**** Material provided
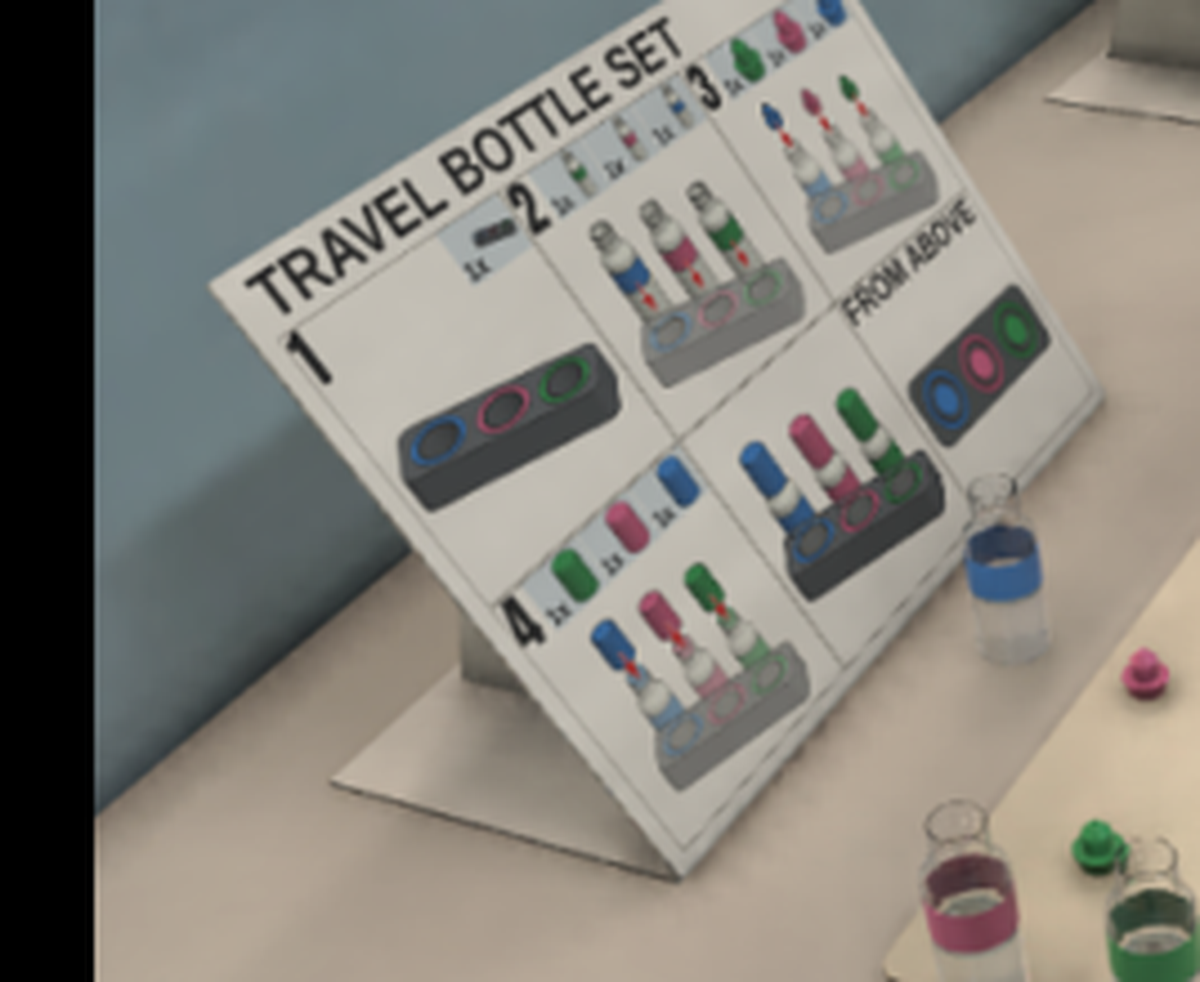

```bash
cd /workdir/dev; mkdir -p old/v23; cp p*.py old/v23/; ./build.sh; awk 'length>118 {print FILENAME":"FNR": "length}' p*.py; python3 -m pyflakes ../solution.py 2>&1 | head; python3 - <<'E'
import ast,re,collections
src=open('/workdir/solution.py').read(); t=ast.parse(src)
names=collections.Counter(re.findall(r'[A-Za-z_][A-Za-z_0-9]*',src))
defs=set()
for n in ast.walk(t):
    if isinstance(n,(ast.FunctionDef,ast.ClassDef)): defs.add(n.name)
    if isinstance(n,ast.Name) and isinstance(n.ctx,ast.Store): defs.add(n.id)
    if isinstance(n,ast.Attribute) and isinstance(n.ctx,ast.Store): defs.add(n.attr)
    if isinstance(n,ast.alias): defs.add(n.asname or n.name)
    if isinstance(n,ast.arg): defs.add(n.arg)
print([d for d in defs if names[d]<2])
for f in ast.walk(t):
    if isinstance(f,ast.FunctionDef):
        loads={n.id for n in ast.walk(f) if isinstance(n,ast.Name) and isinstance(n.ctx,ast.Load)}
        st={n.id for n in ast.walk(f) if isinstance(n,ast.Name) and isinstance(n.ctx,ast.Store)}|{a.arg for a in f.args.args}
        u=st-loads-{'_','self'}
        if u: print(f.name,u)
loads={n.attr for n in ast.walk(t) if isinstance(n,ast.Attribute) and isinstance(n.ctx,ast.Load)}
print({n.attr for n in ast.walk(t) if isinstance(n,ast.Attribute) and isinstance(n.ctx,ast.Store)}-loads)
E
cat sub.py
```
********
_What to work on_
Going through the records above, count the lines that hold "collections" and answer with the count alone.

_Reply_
2